The most recent IPU takes a broad view of the application of section 482 and looks at the substance of transactions. Regarding the first requirement, the IPU instructs examiners that organizations can include almost any type of entity and that a trade or business means a trade or business activity of any kind, regardless of place of organization, formal organization, type of ownership (individual or otherwise) and place of operation. On the common control requirement, the IPU emphasizes that the form of control is not decisive and that the reality of control governs. It also notes the presumption of control if income or deductions are arbitrarily shifted. Finally, the reallocation to clearly reflect income requirement notes that an IRS allocation will be upheld unless the taxpayer can provide that the IRS determination was arbitrary and capricious. Moreover, the IPU provides examples of circumstances that indicate the presence of arbitrary shifting of income, including when the net income of the foreign affiliate is high compared to the net income reported by the US company. Of course, it may be appropriate for the foreign affiliate to have higher net income.

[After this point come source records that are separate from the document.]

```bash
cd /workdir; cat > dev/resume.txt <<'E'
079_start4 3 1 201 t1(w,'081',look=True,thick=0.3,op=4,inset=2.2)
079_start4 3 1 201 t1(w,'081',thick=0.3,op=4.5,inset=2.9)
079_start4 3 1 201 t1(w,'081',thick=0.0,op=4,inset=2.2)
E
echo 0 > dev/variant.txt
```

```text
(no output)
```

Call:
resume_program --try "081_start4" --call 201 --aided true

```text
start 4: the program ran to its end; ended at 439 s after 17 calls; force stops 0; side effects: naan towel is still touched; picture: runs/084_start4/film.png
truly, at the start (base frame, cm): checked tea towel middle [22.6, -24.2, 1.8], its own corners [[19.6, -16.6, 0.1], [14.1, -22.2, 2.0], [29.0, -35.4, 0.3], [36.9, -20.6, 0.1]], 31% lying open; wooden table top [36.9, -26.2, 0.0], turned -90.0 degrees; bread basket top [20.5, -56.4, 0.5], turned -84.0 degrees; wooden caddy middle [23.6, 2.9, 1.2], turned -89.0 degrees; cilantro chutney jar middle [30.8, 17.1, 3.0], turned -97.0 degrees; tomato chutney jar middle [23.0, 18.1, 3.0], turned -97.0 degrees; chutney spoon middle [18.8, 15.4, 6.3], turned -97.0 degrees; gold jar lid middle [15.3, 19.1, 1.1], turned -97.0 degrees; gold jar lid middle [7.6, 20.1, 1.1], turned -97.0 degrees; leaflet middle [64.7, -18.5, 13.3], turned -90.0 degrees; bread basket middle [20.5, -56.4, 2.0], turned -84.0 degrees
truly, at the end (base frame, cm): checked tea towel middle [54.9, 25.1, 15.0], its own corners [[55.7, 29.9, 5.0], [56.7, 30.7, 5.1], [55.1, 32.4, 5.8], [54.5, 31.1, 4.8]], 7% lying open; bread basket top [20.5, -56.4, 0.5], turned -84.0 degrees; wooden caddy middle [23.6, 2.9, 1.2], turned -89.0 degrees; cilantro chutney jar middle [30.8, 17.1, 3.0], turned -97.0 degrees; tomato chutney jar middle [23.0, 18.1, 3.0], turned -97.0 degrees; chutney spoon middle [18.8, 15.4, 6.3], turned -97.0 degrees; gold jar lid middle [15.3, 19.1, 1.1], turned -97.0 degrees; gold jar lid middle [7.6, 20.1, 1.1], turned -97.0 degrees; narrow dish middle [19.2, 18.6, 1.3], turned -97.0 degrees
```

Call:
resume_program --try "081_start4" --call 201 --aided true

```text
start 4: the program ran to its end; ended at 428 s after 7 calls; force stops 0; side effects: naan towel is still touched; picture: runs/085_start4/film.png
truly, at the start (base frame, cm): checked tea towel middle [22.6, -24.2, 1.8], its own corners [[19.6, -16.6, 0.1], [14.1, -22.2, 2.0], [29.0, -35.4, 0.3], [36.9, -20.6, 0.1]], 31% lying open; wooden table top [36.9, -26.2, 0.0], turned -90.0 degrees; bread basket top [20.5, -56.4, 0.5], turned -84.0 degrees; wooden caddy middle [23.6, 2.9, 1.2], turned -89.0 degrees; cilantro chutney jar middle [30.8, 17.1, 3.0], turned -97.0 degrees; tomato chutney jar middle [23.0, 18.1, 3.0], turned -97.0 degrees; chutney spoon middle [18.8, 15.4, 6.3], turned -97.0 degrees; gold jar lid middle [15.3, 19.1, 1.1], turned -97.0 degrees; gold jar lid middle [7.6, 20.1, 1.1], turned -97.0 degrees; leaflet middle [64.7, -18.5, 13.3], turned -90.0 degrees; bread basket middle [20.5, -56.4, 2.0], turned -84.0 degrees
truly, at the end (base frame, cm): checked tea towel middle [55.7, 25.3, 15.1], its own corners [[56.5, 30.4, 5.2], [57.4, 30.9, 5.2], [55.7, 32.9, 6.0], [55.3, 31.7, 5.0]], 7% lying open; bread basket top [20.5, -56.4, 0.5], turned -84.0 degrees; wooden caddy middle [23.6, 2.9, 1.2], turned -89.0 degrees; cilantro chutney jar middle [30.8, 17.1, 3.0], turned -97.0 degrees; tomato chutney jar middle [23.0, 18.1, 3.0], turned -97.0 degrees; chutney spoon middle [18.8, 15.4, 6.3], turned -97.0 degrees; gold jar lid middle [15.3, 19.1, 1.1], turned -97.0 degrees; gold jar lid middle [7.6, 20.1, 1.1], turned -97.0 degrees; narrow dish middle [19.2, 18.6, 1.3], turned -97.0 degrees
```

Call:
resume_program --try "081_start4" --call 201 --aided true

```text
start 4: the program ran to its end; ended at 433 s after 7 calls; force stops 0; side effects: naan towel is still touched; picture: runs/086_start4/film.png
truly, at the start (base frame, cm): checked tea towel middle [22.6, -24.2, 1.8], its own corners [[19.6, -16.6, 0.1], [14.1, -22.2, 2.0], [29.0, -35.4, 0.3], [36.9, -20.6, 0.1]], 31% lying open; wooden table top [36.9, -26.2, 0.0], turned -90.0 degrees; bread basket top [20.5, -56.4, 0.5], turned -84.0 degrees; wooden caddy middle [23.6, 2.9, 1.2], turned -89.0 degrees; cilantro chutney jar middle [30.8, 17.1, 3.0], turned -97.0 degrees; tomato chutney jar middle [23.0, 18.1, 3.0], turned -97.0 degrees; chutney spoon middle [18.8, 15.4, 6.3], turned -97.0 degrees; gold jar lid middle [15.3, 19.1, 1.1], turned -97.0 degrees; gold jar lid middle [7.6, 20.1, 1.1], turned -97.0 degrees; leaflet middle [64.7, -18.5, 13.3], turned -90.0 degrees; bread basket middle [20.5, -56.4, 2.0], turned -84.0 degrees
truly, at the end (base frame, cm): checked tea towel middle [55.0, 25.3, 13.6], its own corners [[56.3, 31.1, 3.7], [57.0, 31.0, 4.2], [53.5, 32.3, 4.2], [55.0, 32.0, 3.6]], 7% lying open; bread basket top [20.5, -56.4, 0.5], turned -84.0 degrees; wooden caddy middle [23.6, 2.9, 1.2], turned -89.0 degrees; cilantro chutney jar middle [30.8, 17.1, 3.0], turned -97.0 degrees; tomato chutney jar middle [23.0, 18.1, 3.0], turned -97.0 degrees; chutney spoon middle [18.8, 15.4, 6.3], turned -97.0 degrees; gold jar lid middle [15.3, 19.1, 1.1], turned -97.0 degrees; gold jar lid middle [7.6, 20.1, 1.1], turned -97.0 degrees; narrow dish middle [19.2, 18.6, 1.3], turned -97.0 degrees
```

The IPU contains instructions on initial factual development of the requirements and provides references to resources that an agent should consult, including internal IRS resources, IRS guidance and case law. It also identifies the types of documents that should be requested and reviewed during the examination.
As demonstrated by the large number of high-profile transfer pricing disputes currently pending in the courts, the IRS is taking a strong stance on the application of section 482. Moreover, as demonstrated by this IPU, the IRS wants examining agents to be aggressive in identifying circumstances where there may be noncompliance with section 482. Taxpayers with transfer pricing issues may benefit from reviewing all IPUs on section 482, both in documenting their transfer pricing activities and upon commencement of an examination to ensure that they have the documentation that the IRS will request.